What's next? Well, having enjoyed using a Macbook Pro for the last two years (having persuaded my employer that this was a "good thing"), I'm shortly to take delivery of my own MacBook Pro. I wouldn't bother, but I'm leaving the old company and they won't let me keep the hardware. Along the way, Apple has switched processor families once again, from the PowerPC line to Intel. The transition (thanks in part to some technology from Transitive Inc, now part of IBM) has been seamless.

Just for fun, here's a rough comparison of my first Mac with the latest:

Mac PlusMacbook ProMultiplier
MC 68000, 8MHzIntel Core 2 Duo, 2.53GHz300 times faster
1MB4GB4000 times more memory
800KB250GB300,000 times more storage
512x342 monochrome1280x800 colourAround 5 times more pixels

Sunday 2 August 2009

Navionics charts on the iPhone




I've just discovered the Navionics chart applications on the iPhone.
These are amazing value, and the iPhone UI makes them tremendously easy to use.

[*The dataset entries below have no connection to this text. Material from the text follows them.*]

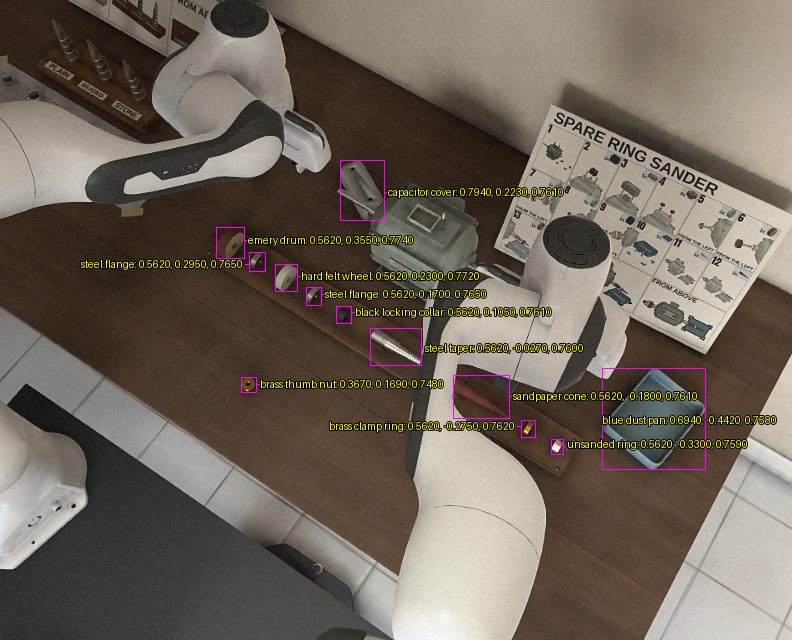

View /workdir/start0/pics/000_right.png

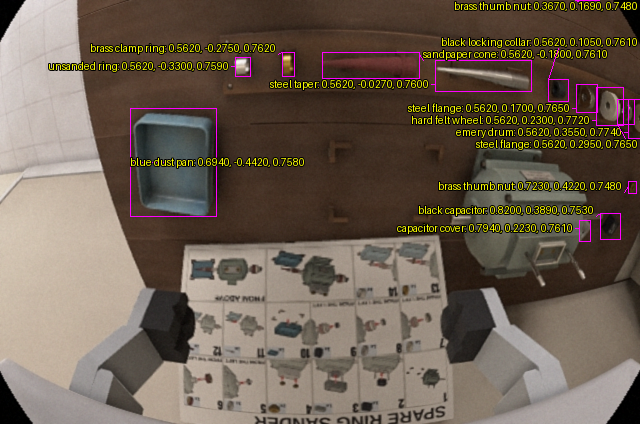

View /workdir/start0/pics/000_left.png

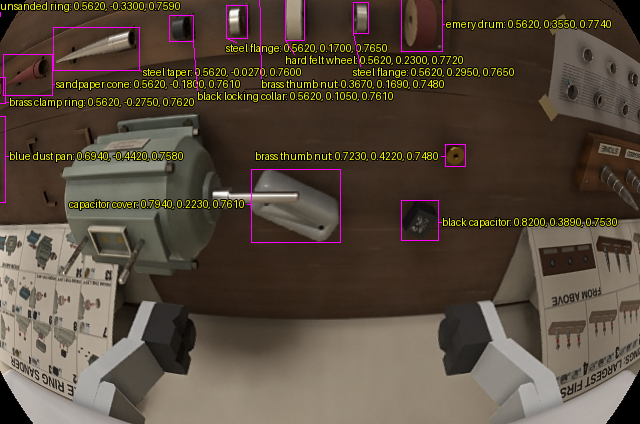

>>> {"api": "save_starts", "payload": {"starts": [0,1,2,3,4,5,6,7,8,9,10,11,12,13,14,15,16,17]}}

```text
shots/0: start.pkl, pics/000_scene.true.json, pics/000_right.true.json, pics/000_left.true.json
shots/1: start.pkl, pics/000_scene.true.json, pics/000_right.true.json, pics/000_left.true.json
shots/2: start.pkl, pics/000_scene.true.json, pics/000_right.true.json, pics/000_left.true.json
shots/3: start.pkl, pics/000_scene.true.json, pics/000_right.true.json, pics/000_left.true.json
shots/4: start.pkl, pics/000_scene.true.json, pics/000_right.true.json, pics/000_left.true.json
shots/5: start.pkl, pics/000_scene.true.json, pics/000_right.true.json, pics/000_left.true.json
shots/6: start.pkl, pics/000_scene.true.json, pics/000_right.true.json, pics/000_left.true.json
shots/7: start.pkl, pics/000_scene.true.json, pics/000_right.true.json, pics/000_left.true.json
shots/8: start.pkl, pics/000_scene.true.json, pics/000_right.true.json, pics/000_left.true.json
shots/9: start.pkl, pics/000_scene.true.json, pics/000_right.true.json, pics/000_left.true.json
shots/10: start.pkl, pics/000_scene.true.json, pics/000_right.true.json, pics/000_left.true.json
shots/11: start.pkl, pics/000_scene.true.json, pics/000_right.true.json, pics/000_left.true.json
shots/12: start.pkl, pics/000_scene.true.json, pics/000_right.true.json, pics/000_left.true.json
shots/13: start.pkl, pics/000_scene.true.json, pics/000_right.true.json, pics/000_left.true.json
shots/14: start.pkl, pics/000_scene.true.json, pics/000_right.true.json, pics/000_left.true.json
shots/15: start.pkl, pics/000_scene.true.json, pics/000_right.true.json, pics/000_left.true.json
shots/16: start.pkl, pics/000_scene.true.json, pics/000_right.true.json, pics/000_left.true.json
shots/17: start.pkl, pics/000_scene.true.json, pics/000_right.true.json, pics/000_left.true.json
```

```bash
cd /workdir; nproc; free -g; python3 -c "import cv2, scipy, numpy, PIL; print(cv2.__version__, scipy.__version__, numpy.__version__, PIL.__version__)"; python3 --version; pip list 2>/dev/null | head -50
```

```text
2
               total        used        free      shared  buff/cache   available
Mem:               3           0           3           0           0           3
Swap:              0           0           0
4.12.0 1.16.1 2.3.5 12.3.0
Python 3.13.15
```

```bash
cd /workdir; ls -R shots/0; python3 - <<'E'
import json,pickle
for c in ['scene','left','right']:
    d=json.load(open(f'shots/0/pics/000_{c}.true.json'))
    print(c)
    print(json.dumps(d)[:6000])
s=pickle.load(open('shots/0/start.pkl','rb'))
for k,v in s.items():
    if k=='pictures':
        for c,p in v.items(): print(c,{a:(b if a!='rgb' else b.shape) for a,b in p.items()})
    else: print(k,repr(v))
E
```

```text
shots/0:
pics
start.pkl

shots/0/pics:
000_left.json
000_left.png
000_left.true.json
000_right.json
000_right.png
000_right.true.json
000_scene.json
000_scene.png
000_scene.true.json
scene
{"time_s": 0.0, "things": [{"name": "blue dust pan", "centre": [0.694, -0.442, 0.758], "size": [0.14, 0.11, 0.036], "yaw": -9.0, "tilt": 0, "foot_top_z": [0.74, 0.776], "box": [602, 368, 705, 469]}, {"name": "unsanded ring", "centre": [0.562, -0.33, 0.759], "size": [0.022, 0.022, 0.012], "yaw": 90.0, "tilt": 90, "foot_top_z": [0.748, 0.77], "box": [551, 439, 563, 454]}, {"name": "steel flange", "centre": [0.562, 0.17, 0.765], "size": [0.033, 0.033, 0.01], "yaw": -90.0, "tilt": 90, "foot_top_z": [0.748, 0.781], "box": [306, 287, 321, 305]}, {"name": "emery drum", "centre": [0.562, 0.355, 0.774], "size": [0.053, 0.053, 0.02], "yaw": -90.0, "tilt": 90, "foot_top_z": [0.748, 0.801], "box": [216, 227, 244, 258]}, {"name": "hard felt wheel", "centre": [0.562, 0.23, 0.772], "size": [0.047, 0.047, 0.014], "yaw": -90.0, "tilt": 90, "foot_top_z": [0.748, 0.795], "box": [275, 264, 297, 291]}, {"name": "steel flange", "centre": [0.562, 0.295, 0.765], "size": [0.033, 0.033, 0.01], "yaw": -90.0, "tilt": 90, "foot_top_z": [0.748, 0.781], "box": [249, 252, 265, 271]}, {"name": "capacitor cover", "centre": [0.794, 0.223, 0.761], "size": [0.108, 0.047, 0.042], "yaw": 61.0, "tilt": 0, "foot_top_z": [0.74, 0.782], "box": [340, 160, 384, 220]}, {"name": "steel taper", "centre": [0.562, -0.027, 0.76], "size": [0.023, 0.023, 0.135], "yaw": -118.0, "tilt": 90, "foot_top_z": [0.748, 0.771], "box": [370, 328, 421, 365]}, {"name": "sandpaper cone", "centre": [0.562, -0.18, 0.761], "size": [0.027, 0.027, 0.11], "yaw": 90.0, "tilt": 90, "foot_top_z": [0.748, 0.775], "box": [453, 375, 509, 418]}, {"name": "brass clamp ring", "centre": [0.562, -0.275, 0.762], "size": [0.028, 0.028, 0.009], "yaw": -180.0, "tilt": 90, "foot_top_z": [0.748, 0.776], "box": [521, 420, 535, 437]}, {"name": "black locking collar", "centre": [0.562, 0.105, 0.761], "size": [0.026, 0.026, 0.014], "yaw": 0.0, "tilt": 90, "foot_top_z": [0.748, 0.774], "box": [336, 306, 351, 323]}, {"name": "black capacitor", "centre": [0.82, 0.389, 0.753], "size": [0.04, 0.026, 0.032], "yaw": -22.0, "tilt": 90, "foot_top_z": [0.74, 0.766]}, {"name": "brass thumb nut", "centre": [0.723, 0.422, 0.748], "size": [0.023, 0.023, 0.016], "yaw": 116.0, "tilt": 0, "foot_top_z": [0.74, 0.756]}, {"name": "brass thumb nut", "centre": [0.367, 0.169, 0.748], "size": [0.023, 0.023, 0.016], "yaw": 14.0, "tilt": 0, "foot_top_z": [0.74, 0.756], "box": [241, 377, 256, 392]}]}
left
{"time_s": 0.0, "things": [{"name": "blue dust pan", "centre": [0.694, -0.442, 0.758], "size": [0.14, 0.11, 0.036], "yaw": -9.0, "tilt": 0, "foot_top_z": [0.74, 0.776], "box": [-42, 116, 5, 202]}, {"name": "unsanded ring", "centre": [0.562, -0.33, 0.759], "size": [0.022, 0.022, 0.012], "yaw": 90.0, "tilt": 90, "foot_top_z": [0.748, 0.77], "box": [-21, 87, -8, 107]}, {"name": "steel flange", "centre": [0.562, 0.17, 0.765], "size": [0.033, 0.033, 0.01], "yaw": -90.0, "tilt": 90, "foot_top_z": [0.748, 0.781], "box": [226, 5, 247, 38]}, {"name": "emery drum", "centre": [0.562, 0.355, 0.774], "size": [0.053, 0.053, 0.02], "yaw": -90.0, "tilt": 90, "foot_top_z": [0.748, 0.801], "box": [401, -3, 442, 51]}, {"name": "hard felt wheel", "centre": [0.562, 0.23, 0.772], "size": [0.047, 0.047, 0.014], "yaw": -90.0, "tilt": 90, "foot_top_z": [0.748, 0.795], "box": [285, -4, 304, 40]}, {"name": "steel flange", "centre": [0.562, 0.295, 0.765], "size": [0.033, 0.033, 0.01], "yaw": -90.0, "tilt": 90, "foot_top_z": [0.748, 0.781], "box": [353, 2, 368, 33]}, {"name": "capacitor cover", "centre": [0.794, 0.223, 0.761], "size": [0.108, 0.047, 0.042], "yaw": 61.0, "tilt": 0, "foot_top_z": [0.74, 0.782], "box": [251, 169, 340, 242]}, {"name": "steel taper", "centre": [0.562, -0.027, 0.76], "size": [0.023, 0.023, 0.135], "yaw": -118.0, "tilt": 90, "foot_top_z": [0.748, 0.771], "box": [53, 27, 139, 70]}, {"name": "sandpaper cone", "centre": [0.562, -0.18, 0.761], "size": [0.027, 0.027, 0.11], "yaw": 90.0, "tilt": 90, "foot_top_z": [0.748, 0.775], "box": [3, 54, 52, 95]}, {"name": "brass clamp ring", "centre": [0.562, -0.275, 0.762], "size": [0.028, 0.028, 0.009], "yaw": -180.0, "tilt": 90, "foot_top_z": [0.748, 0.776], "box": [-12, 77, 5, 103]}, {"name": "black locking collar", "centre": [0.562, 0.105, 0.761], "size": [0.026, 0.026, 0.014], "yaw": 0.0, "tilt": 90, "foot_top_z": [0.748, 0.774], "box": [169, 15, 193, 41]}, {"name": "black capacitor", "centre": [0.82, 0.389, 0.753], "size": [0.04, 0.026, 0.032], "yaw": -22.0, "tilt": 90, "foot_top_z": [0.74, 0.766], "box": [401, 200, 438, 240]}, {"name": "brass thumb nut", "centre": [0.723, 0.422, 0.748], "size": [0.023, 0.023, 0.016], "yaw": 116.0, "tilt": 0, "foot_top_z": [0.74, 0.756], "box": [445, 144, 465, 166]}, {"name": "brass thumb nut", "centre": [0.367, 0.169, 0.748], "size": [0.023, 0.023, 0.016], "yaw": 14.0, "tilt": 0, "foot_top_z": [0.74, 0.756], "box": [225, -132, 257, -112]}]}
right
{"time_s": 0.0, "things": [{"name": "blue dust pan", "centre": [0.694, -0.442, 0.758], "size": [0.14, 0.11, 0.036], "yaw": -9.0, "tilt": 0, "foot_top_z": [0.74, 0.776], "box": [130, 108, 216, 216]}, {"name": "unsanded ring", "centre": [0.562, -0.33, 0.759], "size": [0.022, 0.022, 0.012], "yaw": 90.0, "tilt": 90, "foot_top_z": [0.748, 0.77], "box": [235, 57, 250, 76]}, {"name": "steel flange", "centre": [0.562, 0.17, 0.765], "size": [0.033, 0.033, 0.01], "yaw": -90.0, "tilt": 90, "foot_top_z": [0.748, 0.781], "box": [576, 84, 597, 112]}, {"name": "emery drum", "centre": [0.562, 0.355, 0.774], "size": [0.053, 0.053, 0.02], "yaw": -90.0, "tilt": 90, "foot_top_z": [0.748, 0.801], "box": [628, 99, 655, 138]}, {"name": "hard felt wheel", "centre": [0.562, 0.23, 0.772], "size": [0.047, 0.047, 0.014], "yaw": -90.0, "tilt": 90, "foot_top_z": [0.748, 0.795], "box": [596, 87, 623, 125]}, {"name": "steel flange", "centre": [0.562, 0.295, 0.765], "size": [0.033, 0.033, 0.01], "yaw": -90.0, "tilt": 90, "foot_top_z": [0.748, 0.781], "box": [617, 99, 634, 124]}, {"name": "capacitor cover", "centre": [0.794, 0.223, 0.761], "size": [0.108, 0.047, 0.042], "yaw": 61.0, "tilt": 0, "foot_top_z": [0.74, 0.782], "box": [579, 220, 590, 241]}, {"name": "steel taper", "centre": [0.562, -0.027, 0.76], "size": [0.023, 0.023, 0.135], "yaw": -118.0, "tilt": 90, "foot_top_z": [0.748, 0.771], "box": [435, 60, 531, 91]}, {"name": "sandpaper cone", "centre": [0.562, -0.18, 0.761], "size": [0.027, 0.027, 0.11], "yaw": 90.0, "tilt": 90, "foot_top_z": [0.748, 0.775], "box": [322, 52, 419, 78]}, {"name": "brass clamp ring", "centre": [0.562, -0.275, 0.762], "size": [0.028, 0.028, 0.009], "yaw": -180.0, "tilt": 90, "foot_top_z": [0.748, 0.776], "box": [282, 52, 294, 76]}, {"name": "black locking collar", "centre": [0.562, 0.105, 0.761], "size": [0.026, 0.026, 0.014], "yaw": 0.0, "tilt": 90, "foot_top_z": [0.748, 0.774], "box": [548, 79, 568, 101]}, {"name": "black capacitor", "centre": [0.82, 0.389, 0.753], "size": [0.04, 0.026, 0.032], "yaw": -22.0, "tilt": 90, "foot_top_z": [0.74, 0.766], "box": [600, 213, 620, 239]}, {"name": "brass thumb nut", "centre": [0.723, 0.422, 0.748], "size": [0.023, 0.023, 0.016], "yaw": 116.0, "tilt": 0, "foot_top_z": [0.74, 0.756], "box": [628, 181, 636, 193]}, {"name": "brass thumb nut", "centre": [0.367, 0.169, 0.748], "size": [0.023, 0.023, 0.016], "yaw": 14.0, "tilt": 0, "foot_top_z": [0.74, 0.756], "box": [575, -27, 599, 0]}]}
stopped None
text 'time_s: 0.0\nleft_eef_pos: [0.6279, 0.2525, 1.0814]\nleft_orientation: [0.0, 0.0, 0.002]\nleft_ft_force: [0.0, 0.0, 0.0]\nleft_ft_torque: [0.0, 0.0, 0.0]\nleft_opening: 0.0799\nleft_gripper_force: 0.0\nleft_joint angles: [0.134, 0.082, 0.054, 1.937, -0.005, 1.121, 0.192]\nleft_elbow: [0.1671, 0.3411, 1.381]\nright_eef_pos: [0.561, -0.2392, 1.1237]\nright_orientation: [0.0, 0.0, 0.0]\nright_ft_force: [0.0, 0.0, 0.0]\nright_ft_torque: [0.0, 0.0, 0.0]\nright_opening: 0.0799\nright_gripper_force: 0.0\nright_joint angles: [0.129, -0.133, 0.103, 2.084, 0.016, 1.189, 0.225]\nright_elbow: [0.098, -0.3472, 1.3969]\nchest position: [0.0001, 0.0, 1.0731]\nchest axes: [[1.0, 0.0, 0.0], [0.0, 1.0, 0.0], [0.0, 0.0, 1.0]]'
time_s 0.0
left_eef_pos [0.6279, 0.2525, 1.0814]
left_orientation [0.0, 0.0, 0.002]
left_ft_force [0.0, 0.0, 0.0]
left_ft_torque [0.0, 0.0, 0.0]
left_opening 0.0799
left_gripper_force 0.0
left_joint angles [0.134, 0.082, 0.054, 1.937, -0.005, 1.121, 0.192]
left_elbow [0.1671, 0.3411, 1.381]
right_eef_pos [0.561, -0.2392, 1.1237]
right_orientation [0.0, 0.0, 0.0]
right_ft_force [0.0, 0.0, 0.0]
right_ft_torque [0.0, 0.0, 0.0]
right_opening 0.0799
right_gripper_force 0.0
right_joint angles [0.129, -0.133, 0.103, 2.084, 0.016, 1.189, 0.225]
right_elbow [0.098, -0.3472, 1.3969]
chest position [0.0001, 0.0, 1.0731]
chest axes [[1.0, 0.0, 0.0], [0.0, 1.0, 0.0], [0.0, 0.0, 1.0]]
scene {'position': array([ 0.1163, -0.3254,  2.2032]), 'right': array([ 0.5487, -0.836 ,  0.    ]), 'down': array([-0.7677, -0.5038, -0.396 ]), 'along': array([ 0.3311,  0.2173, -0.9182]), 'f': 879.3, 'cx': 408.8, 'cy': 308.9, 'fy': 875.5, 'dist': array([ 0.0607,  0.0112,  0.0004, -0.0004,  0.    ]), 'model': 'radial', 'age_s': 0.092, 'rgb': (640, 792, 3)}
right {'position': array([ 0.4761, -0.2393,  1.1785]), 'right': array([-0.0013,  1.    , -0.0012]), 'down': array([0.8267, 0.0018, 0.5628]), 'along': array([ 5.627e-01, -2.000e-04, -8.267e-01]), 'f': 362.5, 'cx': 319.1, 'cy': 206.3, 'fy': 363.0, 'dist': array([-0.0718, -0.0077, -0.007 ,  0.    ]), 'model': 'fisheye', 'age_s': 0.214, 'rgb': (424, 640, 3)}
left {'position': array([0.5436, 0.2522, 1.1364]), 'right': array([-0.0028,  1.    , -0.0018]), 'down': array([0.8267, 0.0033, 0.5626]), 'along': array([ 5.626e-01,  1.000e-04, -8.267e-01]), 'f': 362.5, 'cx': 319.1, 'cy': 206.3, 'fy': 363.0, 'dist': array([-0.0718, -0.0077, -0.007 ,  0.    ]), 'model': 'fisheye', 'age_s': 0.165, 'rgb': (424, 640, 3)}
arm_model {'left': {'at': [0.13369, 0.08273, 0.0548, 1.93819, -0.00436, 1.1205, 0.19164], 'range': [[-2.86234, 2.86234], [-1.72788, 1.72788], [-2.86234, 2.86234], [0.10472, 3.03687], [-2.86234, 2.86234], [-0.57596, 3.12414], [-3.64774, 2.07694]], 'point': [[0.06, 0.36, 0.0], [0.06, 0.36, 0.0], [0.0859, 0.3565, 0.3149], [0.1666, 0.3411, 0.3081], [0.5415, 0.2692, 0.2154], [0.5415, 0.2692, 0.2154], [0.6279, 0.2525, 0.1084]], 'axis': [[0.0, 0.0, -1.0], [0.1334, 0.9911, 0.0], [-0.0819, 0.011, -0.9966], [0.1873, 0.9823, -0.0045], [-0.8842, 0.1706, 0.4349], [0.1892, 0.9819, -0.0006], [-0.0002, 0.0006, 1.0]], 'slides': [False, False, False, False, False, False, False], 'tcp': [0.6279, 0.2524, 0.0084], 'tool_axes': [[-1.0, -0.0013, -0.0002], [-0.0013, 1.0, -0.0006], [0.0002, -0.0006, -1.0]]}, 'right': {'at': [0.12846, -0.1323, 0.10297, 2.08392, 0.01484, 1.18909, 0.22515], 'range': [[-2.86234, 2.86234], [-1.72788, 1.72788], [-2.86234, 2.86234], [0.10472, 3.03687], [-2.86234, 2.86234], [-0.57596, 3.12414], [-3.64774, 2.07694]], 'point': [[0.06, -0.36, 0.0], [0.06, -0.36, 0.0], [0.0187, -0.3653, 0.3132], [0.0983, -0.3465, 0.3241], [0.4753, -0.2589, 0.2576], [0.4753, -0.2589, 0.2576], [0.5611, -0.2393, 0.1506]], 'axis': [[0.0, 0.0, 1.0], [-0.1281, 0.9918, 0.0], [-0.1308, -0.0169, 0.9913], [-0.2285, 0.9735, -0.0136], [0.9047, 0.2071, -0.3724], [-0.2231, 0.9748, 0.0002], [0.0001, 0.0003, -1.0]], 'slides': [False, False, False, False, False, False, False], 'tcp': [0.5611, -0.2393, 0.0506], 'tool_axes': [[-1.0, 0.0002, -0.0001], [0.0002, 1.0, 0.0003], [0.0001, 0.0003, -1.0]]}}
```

Up until now, I've been using an obsolete Raymarine
RC400 hand-held chart plotter.


It's a hand-held GPS receiver, waterproof, and aimed at marine use. There's a small colour screen (about 3.5"), fairly dismal battery life, and it weighs about 430g. Mine also has an annoying habit of crashing at least once a day, presenting a screen with a hex code and an instruction to hold down the power key to reboot.


This never works; I always have to remove the battery pack from
the back and restart it that way. Apart from that annoyance, it's a smart bit of kit.


You buy Navionics Gold charts for it which are stored on Compact Flash cards.


The charts are not cheap - one for the UK costs around £180. (This is much cheaper, however, than buying the equivalent paper charts.) You also need to invest in keeping the charts updated.








Contrast this with the Navionics charts for the iPhone. The equivalent UK coverage chart is £15, downloadable from the iTunes store (just search for "Navionics").

For £15, the coverage is astounding. And there's tidal data, as you would expect, and integration with Facebook (so you can publish your track) which you might not.








Problems? Well, the iPhone isn't waterproof, and I'm not sure that using it with cold, wet, gloved fingers would be a great idea, but as a planning tool these look fantastic.